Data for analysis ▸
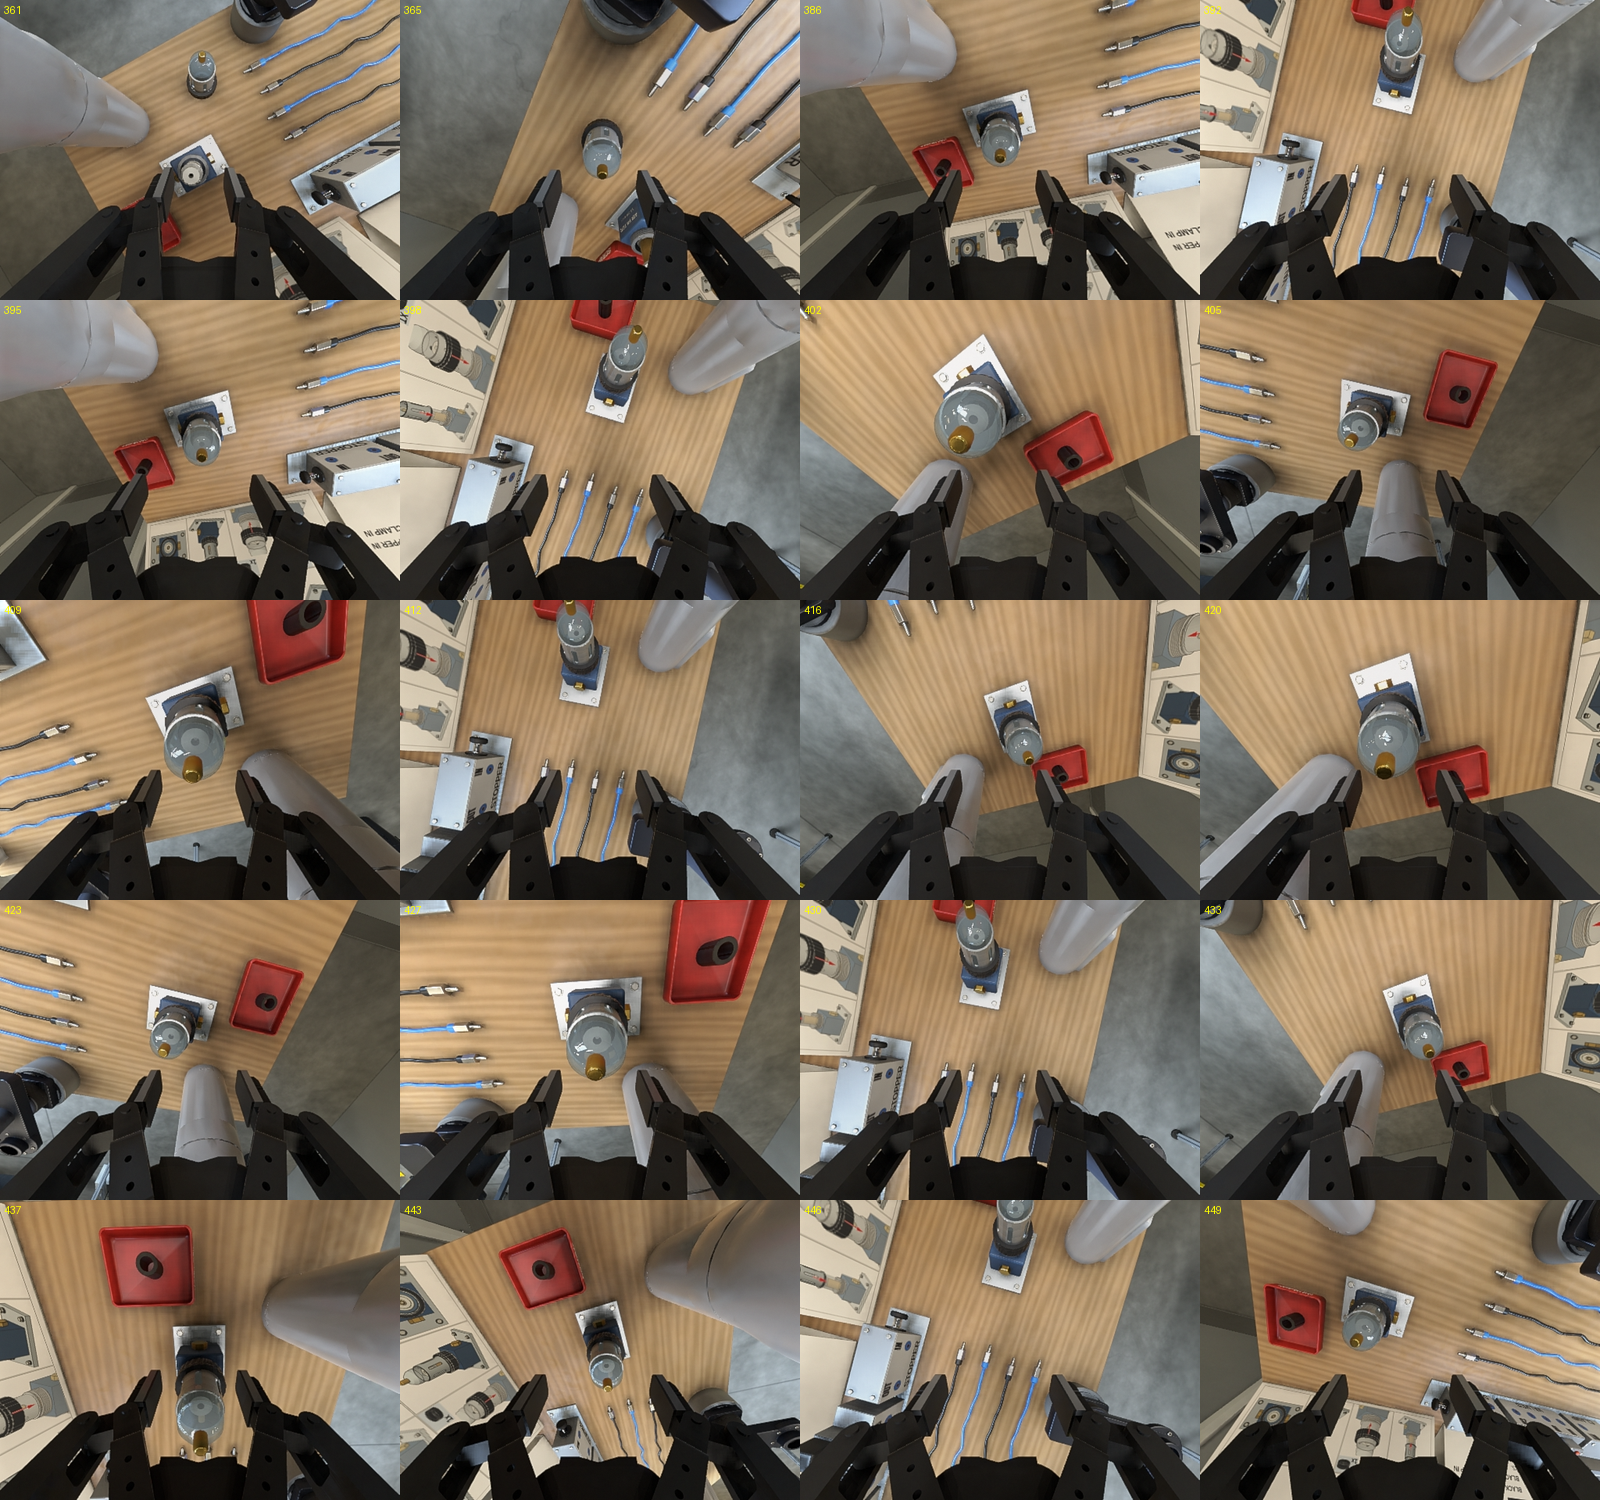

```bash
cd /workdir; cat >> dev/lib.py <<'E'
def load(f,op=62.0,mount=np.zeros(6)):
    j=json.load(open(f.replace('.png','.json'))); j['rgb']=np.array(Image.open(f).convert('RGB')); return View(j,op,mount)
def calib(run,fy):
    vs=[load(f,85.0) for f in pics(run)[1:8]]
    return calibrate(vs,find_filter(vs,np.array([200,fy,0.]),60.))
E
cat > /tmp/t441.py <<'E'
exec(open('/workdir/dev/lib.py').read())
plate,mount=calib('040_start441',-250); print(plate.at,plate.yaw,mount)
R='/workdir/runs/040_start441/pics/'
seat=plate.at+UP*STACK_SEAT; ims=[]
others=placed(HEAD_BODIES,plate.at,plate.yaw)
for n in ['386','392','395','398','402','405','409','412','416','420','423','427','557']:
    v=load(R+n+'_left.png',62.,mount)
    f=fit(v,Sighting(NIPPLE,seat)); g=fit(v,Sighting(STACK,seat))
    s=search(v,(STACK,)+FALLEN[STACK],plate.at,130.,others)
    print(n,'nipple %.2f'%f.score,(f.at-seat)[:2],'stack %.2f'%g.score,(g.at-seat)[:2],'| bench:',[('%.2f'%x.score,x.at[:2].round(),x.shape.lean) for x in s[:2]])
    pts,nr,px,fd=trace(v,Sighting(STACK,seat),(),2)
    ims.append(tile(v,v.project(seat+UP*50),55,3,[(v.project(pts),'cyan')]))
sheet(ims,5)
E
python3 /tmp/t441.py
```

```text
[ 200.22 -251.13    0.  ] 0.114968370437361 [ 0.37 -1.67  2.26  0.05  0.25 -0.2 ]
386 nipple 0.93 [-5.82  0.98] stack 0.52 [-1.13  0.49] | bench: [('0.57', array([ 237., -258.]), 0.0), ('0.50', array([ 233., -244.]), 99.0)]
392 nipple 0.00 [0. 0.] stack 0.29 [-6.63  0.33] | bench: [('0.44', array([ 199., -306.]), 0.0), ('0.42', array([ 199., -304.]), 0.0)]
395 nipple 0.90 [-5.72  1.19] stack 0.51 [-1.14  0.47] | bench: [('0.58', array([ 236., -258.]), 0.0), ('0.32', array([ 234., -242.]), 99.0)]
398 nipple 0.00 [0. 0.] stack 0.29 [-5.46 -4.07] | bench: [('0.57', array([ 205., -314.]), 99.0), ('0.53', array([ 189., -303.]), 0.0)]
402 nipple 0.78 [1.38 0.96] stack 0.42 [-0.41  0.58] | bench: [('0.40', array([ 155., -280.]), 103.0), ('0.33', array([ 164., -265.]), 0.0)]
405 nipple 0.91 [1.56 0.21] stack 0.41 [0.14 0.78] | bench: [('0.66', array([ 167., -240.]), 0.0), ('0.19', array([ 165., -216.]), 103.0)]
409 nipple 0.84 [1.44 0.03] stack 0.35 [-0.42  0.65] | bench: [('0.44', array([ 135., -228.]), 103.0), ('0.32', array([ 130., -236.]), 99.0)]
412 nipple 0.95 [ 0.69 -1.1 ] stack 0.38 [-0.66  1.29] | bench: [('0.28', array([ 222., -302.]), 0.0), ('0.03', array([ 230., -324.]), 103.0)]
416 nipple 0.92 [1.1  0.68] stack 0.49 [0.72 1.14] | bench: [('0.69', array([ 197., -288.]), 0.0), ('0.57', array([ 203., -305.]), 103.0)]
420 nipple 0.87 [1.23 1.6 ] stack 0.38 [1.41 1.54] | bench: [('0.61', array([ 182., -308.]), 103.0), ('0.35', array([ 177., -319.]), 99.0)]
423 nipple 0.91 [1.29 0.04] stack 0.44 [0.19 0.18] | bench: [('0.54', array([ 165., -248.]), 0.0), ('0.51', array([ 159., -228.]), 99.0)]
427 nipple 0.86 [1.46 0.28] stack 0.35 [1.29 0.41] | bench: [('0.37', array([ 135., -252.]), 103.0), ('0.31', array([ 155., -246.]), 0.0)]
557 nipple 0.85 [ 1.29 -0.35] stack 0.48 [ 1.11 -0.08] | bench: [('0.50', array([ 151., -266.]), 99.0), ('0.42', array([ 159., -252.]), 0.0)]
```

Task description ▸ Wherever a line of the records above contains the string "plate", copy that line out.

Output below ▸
plate,mount=calib('040_start441',-250); print(plate.at,plate.yaw,mount)
seat=plate.at+UP*STACK_SEAT; ims=[]
others=placed(HEAD_BODIES,plate.at,plate.yaw)
    s=search(v,(STACK,)+FALLEN[STACK],plate.at,130.,others)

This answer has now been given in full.